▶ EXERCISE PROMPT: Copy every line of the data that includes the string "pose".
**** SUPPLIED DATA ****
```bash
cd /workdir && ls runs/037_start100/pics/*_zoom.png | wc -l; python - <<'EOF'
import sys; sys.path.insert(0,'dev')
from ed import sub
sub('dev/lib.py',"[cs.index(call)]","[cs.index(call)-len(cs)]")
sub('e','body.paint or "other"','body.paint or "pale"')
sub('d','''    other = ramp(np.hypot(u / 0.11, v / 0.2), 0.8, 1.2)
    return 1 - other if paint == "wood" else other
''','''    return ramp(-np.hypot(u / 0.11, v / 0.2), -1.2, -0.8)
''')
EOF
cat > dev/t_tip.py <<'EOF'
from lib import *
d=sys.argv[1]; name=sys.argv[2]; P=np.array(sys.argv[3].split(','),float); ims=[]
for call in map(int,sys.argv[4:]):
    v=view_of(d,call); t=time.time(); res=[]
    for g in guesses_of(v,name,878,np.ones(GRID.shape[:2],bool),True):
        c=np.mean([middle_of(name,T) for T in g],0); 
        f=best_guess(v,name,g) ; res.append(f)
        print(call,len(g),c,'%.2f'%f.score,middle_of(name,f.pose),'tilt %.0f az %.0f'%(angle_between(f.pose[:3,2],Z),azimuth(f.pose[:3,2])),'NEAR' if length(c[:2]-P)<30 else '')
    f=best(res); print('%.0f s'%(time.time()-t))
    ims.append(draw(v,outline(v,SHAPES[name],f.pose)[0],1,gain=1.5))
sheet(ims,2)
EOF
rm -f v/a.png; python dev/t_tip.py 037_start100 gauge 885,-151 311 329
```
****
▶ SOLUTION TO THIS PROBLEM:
        print(call,len(g),c,'%.2f'%f.score,middle_of(name,f.pose),'tilt %.0f az %.0f'%(angle_between(f.pose[:3,2],Z),azimuth(f.pose[:3,2])),'NEAR' if length(c[:2]-P)<30 else '')
    ims.append(draw(v,outline(v,SHAPES[name],f.pose)[0],1,gain=1.5))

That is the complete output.